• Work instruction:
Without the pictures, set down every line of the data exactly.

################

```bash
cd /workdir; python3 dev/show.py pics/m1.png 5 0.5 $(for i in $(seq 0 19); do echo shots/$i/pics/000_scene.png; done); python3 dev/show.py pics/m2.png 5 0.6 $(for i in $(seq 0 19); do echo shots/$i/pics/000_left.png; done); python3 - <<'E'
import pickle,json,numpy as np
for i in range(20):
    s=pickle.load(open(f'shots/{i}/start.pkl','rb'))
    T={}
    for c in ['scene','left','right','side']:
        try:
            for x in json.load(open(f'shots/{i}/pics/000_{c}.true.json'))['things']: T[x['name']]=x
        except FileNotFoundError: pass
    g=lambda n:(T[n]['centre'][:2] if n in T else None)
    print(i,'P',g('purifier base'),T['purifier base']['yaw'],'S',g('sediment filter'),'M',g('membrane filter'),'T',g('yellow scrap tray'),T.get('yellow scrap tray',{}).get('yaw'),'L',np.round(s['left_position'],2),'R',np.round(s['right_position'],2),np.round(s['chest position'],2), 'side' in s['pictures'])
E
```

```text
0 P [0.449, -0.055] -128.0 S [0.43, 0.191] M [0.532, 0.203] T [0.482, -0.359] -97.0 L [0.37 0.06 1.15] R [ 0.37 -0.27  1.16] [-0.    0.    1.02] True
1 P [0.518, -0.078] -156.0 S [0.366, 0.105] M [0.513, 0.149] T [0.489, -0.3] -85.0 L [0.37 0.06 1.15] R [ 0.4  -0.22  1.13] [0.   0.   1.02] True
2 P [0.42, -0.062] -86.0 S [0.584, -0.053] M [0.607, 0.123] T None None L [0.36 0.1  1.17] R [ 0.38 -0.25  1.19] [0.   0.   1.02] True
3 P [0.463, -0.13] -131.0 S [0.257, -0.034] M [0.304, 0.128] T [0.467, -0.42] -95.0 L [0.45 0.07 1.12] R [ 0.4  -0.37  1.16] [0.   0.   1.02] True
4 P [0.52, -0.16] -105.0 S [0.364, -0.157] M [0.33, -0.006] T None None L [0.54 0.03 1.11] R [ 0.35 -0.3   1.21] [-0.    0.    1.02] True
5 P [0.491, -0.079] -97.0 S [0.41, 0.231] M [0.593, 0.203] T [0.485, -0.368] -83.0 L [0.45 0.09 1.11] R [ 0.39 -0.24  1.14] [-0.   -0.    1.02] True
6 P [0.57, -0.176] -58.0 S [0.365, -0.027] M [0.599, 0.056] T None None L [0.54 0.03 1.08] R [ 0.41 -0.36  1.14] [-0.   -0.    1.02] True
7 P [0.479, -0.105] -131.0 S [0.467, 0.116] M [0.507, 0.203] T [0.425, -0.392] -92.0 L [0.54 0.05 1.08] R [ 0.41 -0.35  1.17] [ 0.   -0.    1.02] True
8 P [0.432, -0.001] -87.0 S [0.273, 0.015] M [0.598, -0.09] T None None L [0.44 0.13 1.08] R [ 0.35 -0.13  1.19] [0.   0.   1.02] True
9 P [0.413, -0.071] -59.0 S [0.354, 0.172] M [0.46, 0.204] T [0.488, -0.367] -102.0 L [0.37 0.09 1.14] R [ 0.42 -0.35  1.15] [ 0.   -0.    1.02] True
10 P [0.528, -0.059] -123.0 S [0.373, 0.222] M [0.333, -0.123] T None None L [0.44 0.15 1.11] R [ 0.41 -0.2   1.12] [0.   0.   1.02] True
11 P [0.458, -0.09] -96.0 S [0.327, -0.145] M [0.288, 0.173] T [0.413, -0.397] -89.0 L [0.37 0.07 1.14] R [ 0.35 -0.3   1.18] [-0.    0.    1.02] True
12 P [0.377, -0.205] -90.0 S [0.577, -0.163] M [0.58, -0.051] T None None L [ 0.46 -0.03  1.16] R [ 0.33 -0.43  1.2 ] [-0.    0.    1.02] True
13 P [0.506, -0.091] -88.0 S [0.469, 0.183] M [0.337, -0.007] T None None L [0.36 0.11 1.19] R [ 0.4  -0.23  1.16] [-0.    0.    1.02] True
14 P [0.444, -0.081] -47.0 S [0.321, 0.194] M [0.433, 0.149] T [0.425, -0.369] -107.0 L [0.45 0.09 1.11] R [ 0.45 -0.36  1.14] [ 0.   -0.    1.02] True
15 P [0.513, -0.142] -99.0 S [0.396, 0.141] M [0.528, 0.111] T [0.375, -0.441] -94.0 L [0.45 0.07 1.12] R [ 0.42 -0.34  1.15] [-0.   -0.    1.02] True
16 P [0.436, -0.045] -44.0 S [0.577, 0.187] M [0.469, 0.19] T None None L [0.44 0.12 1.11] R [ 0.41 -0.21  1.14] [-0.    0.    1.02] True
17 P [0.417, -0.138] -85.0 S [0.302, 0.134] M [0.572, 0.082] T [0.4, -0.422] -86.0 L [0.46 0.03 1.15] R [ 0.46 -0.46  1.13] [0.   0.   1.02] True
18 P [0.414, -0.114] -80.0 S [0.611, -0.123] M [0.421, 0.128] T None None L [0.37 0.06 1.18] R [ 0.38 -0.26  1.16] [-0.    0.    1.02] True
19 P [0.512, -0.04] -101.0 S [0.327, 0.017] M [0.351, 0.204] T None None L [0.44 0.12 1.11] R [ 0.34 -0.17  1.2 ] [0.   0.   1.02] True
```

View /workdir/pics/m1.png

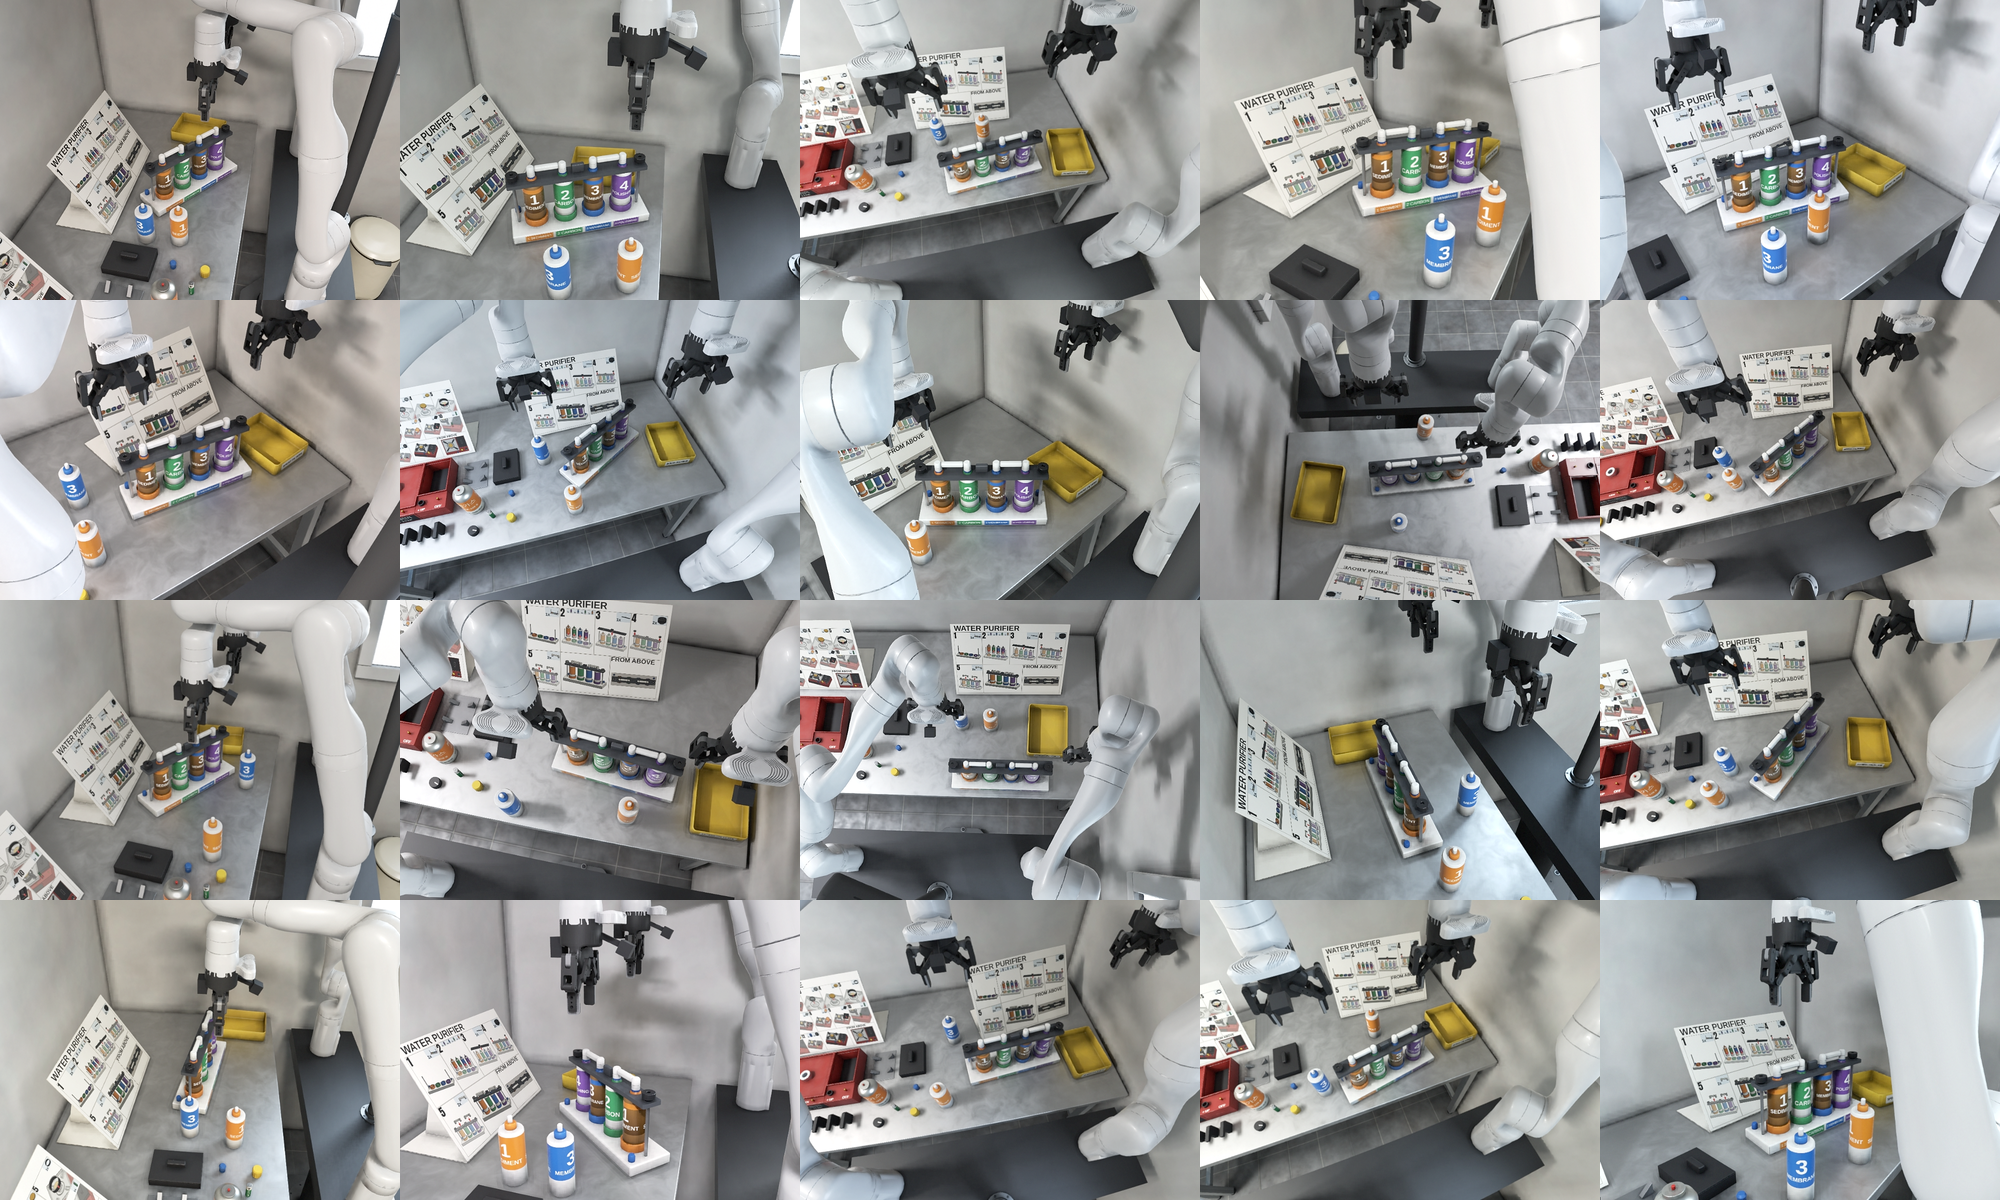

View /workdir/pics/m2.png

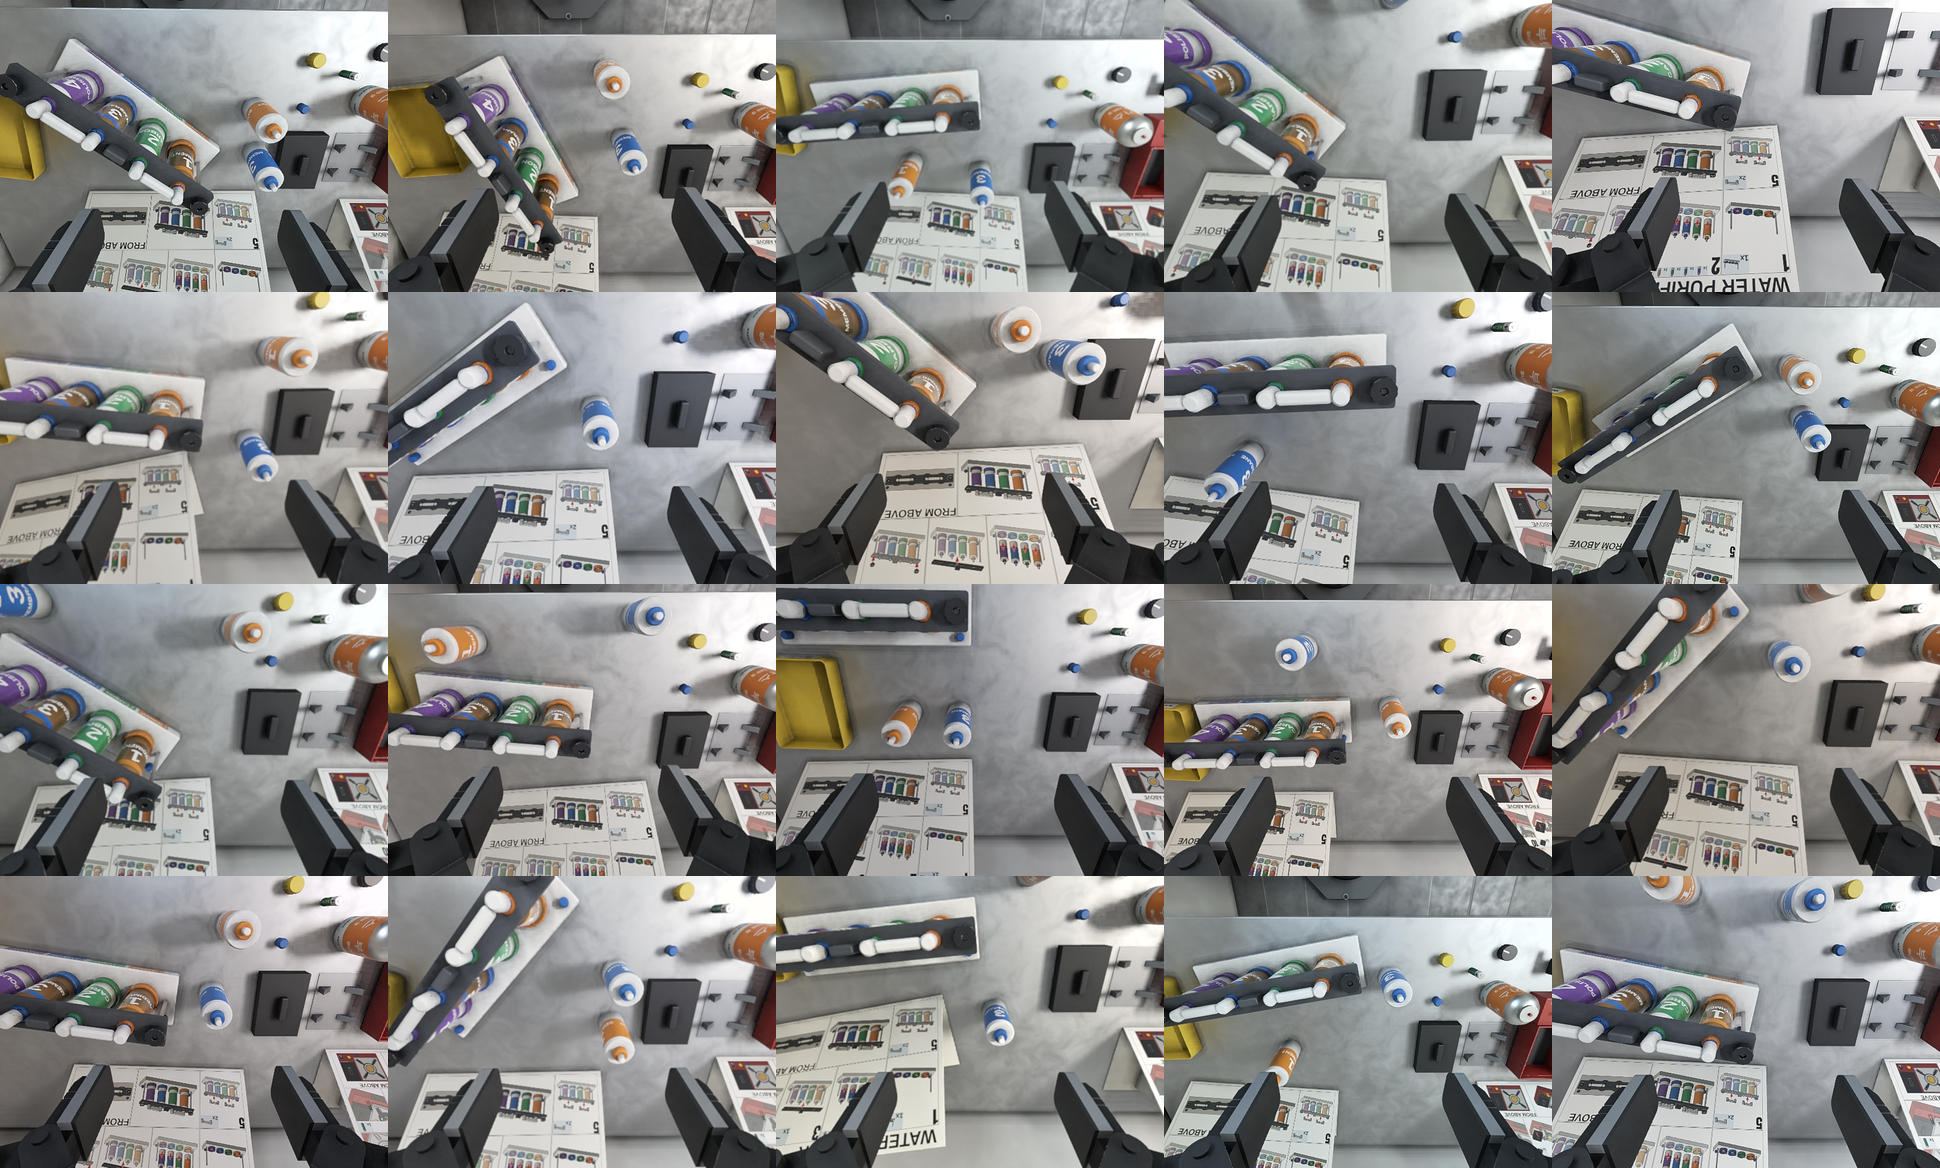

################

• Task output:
```bash
cd /workdir; python3 dev/show.py pics/m1.png 5 0.5 $(for i in $(seq 0 19); do echo shots/$i/pics/000_scene.png; done); python3 dev/show.py pics/m2.png 5 0.6 $(for i in $(seq 0 19); do echo shots/$i/pics/000_left.png; done); python3 - <<'E'
import pickle,json,numpy as np
for i in range(20):
    s=pickle.load(open(f'shots/{i}/start.pkl','rb'))
    T={}
    for c in ['scene','left','right','side']:
        try:
            for x in json.load(open(f'shots/{i}/pics/000_{c}.true.json'))['things']: T[x['name']]=x
        except FileNotFoundError: pass
    g=lambda n:(T[n]['centre'][:2] if n in T else None)
    print(i,'P',g('purifier base'),T['purifier base']['yaw'],'S',g('sediment filter'),'M',g('membrane filter'),'T',g('yellow scrap tray'),T.get('yellow scrap tray',{}).get('yaw'),'L',np.round(s['left_position'],2),'R',np.round(s['right_position'],2),np.round(s['chest position'],2), 'side' in s['pictures'])
E
```

```text
0 P [0.449, -0.055] -128.0 S [0.43, 0.191] M [0.532, 0.203] T [0.482, -0.359] -97.0 L [0.37 0.06 1.15] R [ 0.37 -0.27  1.16] [-0.    0.    1.02] True
1 P [0.518, -0.078] -156.0 S [0.366, 0.105] M [0.513, 0.149] T [0.489, -0.3] -85.0 L [0.37 0.06 1.15] R [ 0.4  -0.22  1.13] [0.   0.   1.02] True
2 P [0.42, -0.062] -86.0 S [0.584, -0.053] M [0.607, 0.123] T None None L [0.36 0.1  1.17] R [ 0.38 -0.25  1.19] [0.   0.   1.02] True
3 P [0.463, -0.13] -131.0 S [0.257, -0.034] M [0.304, 0.128] T [0.467, -0.42] -95.0 L [0.45 0.07 1.12] R [ 0.4  -0.37  1.16] [0.   0.   1.02] True
4 P [0.52, -0.16] -105.0 S [0.364, -0.157] M [0.33, -0.006] T None None L [0.54 0.03 1.11] R [ 0.35 -0.3   1.21] [-0.    0.    1.02] True
5 P [0.491, -0.079] -97.0 S [0.41, 0.231] M [0.593, 0.203] T [0.485, -0.368] -83.0 L [0.45 0.09 1.11] R [ 0.39 -0.24  1.14] [-0.   -0.    1.02] True
6 P [0.57, -0.176] -58.0 S [0.365, -0.027] M [0.599, 0.056] T None None L [0.54 0.03 1.08] R [ 0.41 -0.36  1.14] [-0.   -0.    1.02] True
7 P [0.479, -0.105] -131.0 S [0.467, 0.116] M [0.507, 0.203] T [0.425, -0.392] -92.0 L [0.54 0.05 1.08] R [ 0.41 -0.35  1.17] [ 0.   -0.    1.02] True
8 P [0.432, -0.001] -87.0 S [0.273, 0.015] M [0.598, -0.09] T None None L [0.44 0.13 1.08] R [ 0.35 -0.13  1.19] [0.   0.   1.02] True
9 P [0.413, -0.071] -59.0 S [0.354, 0.172] M [0.46, 0.204] T [0.488, -0.367] -102.0 L [0.37 0.09 1.14] R [ 0.42 -0.35  1.15] [ 0.   -0.    1.02] True
10 P [0.528, -0.059] -123.0 S [0.373, 0.222] M [0.333, -0.123] T None None L [0.44 0.15 1.11] R [ 0.41 -0.2   1.12] [0.   0.   1.02] True
11 P [0.458, -0.09] -96.0 S [0.327, -0.145] M [0.288, 0.173] T [0.413, -0.397] -89.0 L [0.37 0.07 1.14] R [ 0.35 -0.3   1.18] [-0.    0.    1.02] True
12 P [0.377, -0.205] -90.0 S [0.577, -0.163] M [0.58, -0.051] T None None L [ 0.46 -0.03  1.16] R [ 0.33 -0.43  1.2 ] [-0.    0.    1.02] True
13 P [0.506, -0.091] -88.0 S [0.469, 0.183] M [0.337, -0.007] T None None L [0.36 0.11 1.19] R [ 0.4  -0.23  1.16] [-0.    0.    1.02] True
14 P [0.444, -0.081] -47.0 S [0.321, 0.194] M [0.433, 0.149] T [0.425, -0.369] -107.0 L [0.45 0.09 1.11] R [ 0.45 -0.36  1.14] [ 0.   -0.    1.02] True
15 P [0.513, -0.142] -99.0 S [0.396, 0.141] M [0.528, 0.111] T [0.375, -0.441] -94.0 L [0.45 0.07 1.12] R [ 0.42 -0.34  1.15] [-0.   -0.    1.02] True
16 P [0.436, -0.045] -44.0 S [0.577, 0.187] M [0.469, 0.19] T None None L [0.44 0.12 1.11] R [ 0.41 -0.21  1.14] [-0.    0.    1.02] True
17 P [0.417, -0.138] -85.0 S [0.302, 0.134] M [0.572, 0.082] T [0.4, -0.422] -86.0 L [0.46 0.03 1.15] R [ 0.46 -0.46  1.13] [0.   0.   1.02] True
18 P [0.414, -0.114] -80.0 S [0.611, -0.123] M [0.421, 0.128] T None None L [0.37 0.06 1.18] R [ 0.38 -0.26  1.16] [-0.    0.    1.02] True
19 P [0.512, -0.04] -101.0 S [0.327, 0.017] M [0.351, 0.204] T None None L [0.44 0.12 1.11] R [ 0.34 -0.17  1.2 ] [0.   0.   1.02] True
```

View /workdir/pics/m1.png


View /workdir/pics/m2.png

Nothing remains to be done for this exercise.